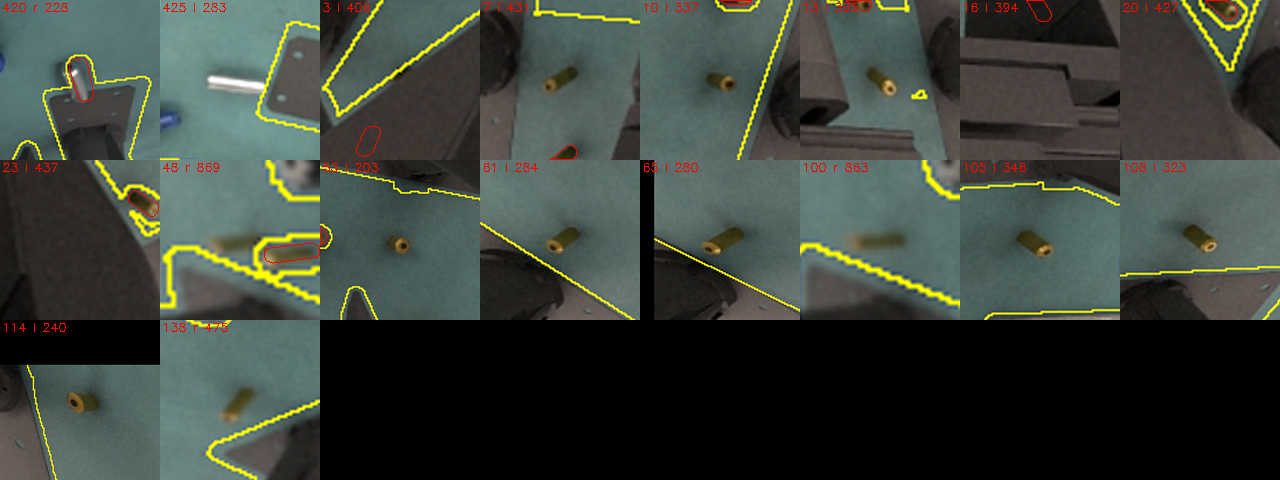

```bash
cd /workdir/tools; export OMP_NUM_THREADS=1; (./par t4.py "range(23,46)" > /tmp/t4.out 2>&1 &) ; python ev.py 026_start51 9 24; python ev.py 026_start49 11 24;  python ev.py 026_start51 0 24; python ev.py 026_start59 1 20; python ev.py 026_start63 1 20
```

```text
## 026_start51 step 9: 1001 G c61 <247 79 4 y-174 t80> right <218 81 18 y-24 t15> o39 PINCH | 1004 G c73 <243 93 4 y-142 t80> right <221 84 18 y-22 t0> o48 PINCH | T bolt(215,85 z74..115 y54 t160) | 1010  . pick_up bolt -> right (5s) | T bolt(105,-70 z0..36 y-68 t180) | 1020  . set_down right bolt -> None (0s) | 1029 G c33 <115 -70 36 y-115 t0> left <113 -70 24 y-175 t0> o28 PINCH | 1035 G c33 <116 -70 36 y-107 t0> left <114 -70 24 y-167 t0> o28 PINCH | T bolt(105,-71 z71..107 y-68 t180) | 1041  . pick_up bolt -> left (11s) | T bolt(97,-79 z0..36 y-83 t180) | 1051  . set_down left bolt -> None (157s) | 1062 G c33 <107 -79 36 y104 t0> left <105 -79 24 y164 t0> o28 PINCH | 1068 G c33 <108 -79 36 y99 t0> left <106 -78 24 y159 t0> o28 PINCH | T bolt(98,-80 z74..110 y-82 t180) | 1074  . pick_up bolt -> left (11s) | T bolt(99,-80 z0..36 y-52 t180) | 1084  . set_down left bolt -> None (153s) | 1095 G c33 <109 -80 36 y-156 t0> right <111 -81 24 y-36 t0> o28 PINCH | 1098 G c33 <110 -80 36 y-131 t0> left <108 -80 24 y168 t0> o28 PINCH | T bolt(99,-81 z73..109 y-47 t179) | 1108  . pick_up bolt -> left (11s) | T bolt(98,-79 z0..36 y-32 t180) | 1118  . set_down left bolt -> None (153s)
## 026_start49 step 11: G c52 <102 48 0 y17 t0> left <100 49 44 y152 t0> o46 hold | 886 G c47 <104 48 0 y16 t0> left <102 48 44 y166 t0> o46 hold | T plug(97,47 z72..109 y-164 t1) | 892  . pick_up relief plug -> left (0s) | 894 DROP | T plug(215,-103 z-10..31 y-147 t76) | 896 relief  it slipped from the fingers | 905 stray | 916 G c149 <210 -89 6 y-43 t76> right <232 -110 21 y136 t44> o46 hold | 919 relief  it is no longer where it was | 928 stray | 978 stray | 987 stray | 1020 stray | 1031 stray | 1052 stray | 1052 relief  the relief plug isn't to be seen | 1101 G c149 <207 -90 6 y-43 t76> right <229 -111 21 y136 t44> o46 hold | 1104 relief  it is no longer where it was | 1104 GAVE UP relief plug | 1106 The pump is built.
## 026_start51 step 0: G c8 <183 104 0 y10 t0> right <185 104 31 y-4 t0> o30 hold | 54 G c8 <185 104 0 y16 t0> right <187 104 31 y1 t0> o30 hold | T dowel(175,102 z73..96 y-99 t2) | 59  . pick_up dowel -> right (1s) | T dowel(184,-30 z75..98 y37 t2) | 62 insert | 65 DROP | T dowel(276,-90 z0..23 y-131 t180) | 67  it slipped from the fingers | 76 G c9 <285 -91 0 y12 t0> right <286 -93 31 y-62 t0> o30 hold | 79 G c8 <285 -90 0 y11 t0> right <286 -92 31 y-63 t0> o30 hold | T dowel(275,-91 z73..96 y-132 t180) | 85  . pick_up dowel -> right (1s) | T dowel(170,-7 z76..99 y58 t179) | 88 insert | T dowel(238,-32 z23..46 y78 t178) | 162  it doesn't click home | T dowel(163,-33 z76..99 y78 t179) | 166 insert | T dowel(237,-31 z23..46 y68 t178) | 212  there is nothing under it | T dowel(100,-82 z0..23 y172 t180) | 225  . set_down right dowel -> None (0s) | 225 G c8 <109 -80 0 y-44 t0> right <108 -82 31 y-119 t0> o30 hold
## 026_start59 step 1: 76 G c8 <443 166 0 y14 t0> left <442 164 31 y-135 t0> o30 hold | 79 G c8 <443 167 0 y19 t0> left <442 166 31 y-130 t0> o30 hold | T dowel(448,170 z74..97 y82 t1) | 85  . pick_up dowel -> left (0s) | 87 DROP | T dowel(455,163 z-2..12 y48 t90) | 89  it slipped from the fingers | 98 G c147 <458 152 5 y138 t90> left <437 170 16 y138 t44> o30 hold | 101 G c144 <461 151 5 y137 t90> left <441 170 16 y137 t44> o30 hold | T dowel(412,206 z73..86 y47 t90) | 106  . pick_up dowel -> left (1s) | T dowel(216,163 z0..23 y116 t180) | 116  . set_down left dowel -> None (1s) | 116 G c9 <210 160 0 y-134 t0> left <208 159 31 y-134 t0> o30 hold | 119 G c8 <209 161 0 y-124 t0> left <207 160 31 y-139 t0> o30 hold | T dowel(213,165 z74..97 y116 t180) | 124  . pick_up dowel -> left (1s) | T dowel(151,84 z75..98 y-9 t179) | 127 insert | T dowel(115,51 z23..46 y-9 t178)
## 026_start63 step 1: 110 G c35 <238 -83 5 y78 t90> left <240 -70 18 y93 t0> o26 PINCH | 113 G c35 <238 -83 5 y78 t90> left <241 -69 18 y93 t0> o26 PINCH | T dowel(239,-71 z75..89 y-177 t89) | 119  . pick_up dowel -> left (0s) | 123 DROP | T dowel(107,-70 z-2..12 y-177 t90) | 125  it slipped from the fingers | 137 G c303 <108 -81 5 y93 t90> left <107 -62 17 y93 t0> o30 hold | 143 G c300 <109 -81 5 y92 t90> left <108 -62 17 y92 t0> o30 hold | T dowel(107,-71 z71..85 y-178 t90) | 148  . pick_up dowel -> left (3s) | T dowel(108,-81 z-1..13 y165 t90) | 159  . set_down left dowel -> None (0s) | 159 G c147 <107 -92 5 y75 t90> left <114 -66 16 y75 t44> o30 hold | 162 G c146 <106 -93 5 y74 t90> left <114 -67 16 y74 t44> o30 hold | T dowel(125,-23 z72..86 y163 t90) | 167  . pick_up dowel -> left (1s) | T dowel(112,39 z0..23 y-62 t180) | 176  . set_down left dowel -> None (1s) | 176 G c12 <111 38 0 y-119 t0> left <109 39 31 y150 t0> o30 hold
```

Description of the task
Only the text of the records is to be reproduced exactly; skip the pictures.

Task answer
```bash
cd /workdir/tools; export OMP_NUM_THREADS=1; (./par t4.py "range(23,46)" > /tmp/t4.out 2>&1 &) ; python ev.py 026_start51 9 24; python ev.py 026_start49 11 24;  python ev.py 026_start51 0 24; python ev.py 026_start59 1 20; python ev.py 026_start63 1 20
```

```text
## 026_start51 step 9: 1001 G c61 <247 79 4 y-174 t80> right <218 81 18 y-24 t15> o39 PINCH | 1004 G c73 <243 93 4 y-142 t80> right <221 84 18 y-22 t0> o48 PINCH | T bolt(215,85 z74..115 y54 t160) | 1010  . pick_up bolt -> right (5s) | T bolt(105,-70 z0..36 y-68 t180) | 1020  . set_down right bolt -> None (0s) | 1029 G c33 <115 -70 36 y-115 t0> left <113 -70 24 y-175 t0> o28 PINCH | 1035 G c33 <116 -70 36 y-107 t0> left <114 -70 24 y-167 t0> o28 PINCH | T bolt(105,-71 z71..107 y-68 t180) | 1041  . pick_up bolt -> left (11s) | T bolt(97,-79 z0..36 y-83 t180) | 1051  . set_down left bolt -> None (157s) | 1062 G c33 <107 -79 36 y104 t0> left <105 -79 24 y164 t0> o28 PINCH | 1068 G c33 <108 -79 36 y99 t0> left <106 -78 24 y159 t0> o28 PINCH | T bolt(98,-80 z74..110 y-82 t180) | 1074  . pick_up bolt -> left (11s) | T bolt(99,-80 z0..36 y-52 t180) | 1084  . set_down left bolt -> None (153s) | 1095 G c33 <109 -80 36 y-156 t0> right <111 -81 24 y-36 t0> o28 PINCH | 1098 G c33 <110 -80 36 y-131 t0> left <108 -80 24 y168 t0> o28 PINCH | T bolt(99,-81 z73..109 y-47 t179) | 1108  . pick_up bolt -> left (11s) | T bolt(98,-79 z0..36 y-32 t180) | 1118  . set_down left bolt -> None (153s)
## 026_start49 step 11: G c52 <102 48 0 y17 t0> left <100 49 44 y152 t0> o46 hold | 886 G c47 <104 48 0 y16 t0> left <102 48 44 y166 t0> o46 hold | T plug(97,47 z72..109 y-164 t1) | 892  . pick_up relief plug -> left (0s) | 894 DROP | T plug(215,-103 z-10..31 y-147 t76) | 896 relief  it slipped from the fingers | 905 stray | 916 G c149 <210 -89 6 y-43 t76> right <232 -110 21 y136 t44> o46 hold | 919 relief  it is no longer where it was | 928 stray | 978 stray | 987 stray | 1020 stray | 1031 stray | 1052 stray | 1052 relief  the relief plug isn't to be seen | 1101 G c149 <207 -90 6 y-43 t76> right <229 -111 21 y136 t44> o46 hold | 1104 relief  it is no longer where it was | 1104 GAVE UP relief plug | 1106 The pump is built.
## 026_start51 step 0: G c8 <183 104 0 y10 t0> right <185 104 31 y-4 t0> o30 hold | 54 G c8 <185 104 0 y16 t0> right <187 104 31 y1 t0> o30 hold | T dowel(175,102 z73..96 y-99 t2) | 59  . pick_up dowel -> right (1s) | T dowel(184,-30 z75..98 y37 t2) | 62 insert | 65 DROP | T dowel(276,-90 z0..23 y-131 t180) | 67  it slipped from the fingers | 76 G c9 <285 -91 0 y12 t0> right <286 -93 31 y-62 t0> o30 hold | 79 G c8 <285 -90 0 y11 t0> right <286 -92 31 y-63 t0> o30 hold | T dowel(275,-91 z73..96 y-132 t180) | 85  . pick_up dowel -> right (1s) | T dowel(170,-7 z76..99 y58 t179) | 88 insert | T dowel(238,-32 z23..46 y78 t178) | 162  it doesn't click home | T dowel(163,-33 z76..99 y78 t179) | 166 insert | T dowel(237,-31 z23..46 y68 t178) | 212  there is nothing under it | T dowel(100,-82 z0..23 y172 t180) | 225  . set_down right dowel -> None (0s) | 225 G c8 <109 -80 0 y-44 t0> right <108 -82 31 y-119 t0> o30 hold
## 026_start59 step 1: 76 G c8 <443 166 0 y14 t0> left <442 164 31 y-135 t0> o30 hold | 79 G c8 <443 167 0 y19 t0> left <442 166 31 y-130 t0> o30 hold | T dowel(448,170 z74..97 y82 t1) | 85  . pick_up dowel -> left (0s) | 87 DROP | T dowel(455,163 z-2..12 y48 t90) | 89  it slipped from the fingers | 98 G c147 <458 152 5 y138 t90> left <437 170 16 y138 t44> o30 hold | 101 G c144 <461 151 5 y137 t90> left <441 170 16 y137 t44> o30 hold | T dowel(412,206 z73..86 y47 t90) | 106  . pick_up dowel -> left (1s) | T dowel(216,163 z0..23 y116 t180) | 116  . set_down left dowel -> None (1s) | 116 G c9 <210 160 0 y-134 t0> left <208 159 31 y-134 t0> o30 hold | 119 G c8 <209 161 0 y-124 t0> left <207 160 31 y-139 t0> o30 hold | T dowel(213,165 z74..97 y116 t180) | 124  . pick_up dowel -> left (1s) | T dowel(151,84 z75..98 y-9 t179) | 127 insert | T dowel(115,51 z23..46 y-9 t178)
## 026_start63 step 1: 110 G c35 <238 -83 5 y78 t90> left <240 -70 18 y93 t0> o26 PINCH | 113 G c35 <238 -83 5 y78 t90> left <241 -69 18 y93 t0> o26 PINCH | T dowel(239,-71 z75..89 y-177 t89) | 119  . pick_up dowel -> left (0s) | 123 DROP | T dowel(107,-70 z-2..12 y-177 t90) | 125  it slipped from the fingers | 137 G c303 <108 -81 5 y93 t90> left <107 -62 17 y93 t0> o30 hold | 143 G c300 <109 -81 5 y92 t90> left <108 -62 17 y92 t0> o30 hold | T dowel(107,-71 z71..85 y-178 t90) | 148  . pick_up dowel -> left (3s) | T dowel(108,-81 z-1..13 y165 t90) | 159  . set_down left dowel -> None (0s) | 159 G c147 <107 -92 5 y75 t90> left <114 -66 16 y75 t44> o30 hold | 162 G c146 <106 -93 5 y74 t90> left <114 -67 16 y74 t44> o30 hold | T dowel(125,-23 z72..86 y163 t90) | 167  . pick_up dowel -> left (1s) | T dowel(112,39 z0..23 y-62 t180) | 176  . set_down left dowel -> None (1s) | 176 G c12 <111 38 0 y-119 t0> left <109 39 31 y150 t0> o30 hold
```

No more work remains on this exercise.